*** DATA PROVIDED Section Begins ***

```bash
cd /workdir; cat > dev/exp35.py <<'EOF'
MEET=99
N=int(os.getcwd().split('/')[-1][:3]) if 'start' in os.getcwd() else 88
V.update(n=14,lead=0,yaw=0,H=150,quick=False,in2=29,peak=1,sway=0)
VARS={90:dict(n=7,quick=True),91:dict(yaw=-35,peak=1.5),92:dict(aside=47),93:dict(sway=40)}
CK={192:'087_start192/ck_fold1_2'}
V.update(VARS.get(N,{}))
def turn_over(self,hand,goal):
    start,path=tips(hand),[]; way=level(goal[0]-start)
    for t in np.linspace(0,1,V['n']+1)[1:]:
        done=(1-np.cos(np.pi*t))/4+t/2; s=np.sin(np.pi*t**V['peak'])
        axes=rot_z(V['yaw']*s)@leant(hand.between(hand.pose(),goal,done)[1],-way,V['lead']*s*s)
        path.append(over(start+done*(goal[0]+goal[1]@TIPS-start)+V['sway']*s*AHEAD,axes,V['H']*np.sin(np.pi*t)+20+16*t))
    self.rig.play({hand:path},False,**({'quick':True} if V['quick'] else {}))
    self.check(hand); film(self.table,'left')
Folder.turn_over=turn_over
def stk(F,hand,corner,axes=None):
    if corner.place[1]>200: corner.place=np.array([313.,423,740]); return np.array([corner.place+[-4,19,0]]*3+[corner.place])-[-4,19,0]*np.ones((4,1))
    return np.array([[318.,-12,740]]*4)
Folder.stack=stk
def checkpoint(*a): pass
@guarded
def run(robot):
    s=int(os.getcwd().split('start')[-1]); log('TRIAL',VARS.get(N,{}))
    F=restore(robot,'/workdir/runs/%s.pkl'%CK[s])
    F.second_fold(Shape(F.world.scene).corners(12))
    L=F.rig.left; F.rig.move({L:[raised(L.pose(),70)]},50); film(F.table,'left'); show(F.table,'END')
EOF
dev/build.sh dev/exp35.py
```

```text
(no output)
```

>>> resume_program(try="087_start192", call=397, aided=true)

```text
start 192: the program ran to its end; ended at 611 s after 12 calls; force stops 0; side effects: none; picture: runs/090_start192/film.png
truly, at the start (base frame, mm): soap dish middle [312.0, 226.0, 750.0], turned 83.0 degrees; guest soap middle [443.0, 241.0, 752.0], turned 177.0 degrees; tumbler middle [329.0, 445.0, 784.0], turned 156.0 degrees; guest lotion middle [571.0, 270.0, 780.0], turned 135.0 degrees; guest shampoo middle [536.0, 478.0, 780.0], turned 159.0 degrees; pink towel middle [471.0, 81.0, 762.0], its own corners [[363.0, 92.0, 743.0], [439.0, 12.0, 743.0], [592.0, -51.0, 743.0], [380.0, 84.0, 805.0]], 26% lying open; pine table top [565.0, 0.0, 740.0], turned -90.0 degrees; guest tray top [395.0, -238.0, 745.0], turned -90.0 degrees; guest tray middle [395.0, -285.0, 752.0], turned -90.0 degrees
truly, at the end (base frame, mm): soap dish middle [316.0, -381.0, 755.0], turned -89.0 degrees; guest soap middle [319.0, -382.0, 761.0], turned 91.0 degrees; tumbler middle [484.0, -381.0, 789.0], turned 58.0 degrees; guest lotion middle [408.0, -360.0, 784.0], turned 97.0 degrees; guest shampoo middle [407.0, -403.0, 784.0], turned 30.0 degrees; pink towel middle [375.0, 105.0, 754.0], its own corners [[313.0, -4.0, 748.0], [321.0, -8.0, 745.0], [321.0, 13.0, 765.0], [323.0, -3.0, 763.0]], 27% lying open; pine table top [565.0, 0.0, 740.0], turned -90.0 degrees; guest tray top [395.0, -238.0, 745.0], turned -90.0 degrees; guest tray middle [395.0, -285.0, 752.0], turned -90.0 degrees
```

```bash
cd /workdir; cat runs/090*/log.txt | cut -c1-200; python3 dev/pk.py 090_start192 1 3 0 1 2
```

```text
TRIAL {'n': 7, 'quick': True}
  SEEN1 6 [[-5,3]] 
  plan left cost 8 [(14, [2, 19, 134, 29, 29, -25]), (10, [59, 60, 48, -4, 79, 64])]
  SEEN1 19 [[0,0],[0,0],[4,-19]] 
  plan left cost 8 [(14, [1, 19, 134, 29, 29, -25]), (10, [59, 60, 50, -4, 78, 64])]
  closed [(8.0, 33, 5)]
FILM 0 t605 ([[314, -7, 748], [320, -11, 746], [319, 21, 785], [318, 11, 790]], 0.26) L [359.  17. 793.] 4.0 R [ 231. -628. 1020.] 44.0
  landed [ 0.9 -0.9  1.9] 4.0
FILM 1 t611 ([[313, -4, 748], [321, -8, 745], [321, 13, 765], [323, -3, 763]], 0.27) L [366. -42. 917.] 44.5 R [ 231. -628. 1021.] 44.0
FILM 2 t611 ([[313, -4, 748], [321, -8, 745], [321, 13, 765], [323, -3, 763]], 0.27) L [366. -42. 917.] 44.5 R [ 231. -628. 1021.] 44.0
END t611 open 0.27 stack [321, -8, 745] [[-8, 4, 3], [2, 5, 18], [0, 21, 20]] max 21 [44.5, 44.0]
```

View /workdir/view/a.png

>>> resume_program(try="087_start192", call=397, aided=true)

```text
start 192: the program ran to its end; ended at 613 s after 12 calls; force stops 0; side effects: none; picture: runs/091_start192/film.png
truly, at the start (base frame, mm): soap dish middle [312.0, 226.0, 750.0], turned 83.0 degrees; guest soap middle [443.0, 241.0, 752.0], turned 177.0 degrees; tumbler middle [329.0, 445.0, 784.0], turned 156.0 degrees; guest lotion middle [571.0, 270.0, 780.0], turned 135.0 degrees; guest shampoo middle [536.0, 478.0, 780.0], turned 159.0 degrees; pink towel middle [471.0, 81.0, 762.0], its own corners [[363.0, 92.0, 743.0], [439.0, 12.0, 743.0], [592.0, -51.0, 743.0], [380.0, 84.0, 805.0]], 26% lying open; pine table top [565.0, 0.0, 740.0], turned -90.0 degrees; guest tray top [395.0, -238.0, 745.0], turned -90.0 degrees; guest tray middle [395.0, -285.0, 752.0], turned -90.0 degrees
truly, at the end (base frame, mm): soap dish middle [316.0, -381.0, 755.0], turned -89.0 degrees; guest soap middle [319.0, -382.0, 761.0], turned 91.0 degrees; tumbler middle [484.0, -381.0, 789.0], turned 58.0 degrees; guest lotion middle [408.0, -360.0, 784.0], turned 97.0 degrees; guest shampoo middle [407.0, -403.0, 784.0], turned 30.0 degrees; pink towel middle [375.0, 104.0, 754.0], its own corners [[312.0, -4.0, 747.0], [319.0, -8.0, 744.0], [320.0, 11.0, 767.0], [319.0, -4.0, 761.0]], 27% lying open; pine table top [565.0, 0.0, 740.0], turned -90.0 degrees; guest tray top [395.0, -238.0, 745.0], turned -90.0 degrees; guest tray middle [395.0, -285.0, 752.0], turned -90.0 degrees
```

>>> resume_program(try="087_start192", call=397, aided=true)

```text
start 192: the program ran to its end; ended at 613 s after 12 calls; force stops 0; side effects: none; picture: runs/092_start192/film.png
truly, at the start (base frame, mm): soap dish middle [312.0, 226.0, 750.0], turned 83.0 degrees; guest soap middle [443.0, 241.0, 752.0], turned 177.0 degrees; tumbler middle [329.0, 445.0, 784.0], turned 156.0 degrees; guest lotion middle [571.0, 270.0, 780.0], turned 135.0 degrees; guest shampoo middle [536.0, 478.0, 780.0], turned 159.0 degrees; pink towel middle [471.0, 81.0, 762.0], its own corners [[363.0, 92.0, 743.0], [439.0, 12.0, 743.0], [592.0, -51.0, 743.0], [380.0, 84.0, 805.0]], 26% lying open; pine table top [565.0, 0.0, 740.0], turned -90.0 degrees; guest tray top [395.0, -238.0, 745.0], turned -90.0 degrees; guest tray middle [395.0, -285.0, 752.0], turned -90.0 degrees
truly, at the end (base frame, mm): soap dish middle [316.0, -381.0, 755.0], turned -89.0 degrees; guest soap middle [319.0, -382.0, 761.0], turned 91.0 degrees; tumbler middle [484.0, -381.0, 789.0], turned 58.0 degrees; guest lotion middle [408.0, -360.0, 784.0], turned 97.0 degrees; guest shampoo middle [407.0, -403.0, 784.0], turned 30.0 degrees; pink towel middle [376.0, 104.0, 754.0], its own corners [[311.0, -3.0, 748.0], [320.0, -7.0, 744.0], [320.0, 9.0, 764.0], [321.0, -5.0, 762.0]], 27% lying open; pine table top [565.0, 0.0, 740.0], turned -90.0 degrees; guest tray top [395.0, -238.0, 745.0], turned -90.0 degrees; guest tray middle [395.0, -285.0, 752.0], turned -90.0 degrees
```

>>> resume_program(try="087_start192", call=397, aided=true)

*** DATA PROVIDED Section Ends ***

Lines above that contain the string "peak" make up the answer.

V.update(n=14,lead=0,yaw=0,H=150,quick=False,in2=29,peak=1,sway=0)
VARS={90:dict(n=7,quick=True),91:dict(yaw=-35,peak=1.5),92:dict(aside=47),93:dict(sway=40)}
        done=(1-np.cos(np.pi*t))/4+t/2; s=np.sin(np.pi*t**V['peak'])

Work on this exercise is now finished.